They return
And the grand façade
So soon will burn
--Peter Gabriel
A conceptual framework that guides yesterday's post is resource dependence theory. When organizations depend on outside entities for important resources, they are prone to create 'negotiated environments' with those entities to facilitate resource acquisition.
The more dependent an organization is on an outside entity for resources, the more beholden that organization is to the entity. In markets for economic goods, this asymmetric influence is sometimes called bargaining power. Walmart, for example, wields sizeable bargaining power in negotiations with suppliers due to the resources that can be obtained via the Walmart channel.

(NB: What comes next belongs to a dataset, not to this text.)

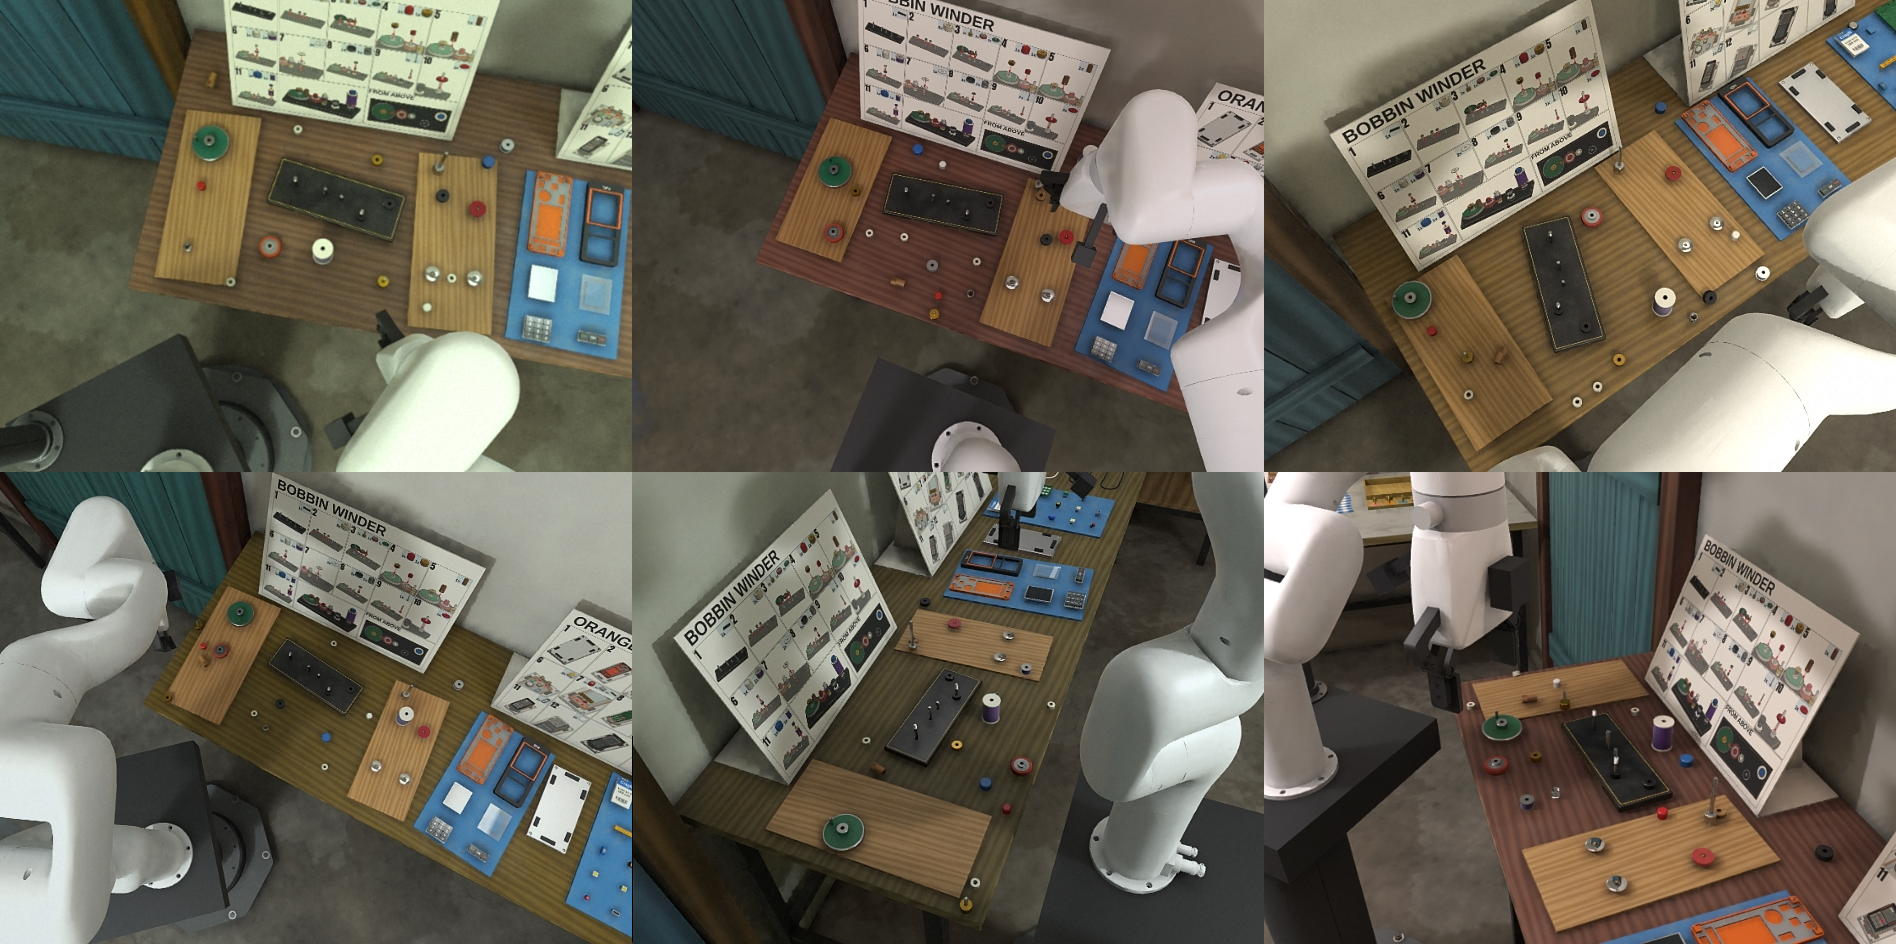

In markets for political favor, the resources that organizations desire rest in control of government. Government contracts, tax breaks, monopolistic grants, favorable regulatory treatment, etc. In negotiations to obtain those resources, organizations might offer several politically valuable items in trade, including campaign contributions, out-of-office 'grants' (e.g, cushy jobs for the relatives of politicians or even for the politicians themselves once they leave office), and access to large voter blocs.
Organizations might also offer 'in-kind' political resources in trade. In-kind resources include housing, transportation, labor, and equipment that politicians can use to their advantage. An attractive feature of in-kind contributions is that they are difficult to account for and often fly under the radar of political contribution limit watchdogs.
Media companies offer particularly attractive in-kind resources for politicians. They can publish political endorsements, provide editorial space for politicians and their cronies, and slant content in favor of candidates/parties that offer prospects of resource gains. They can also slant content away from political opponents.
This is where Trump's lawsuit of social media companies comes in. Social media companies have been pushing content that favors leftist agendas, while censoring content that opposes those agendas. In fact, the federal government recently signaled that it wants to work closer with social media outlets to advance its 'messaging' further.
Must the Trump side prove that Twitter et al and the government have explicitly negotiated a trade that involves in-kind media gifts for political favor?
In a just legal system, no.
What Trump should need to show is that these media companies are, or have been, subject to favorable government treatment. If they can do so, then these companies should be deemed extensions of government and thus subject to the same rules that limit the power of any government agency--including limitations on restricting speech.
Whether our legal system is in fact just is, of course, questionable.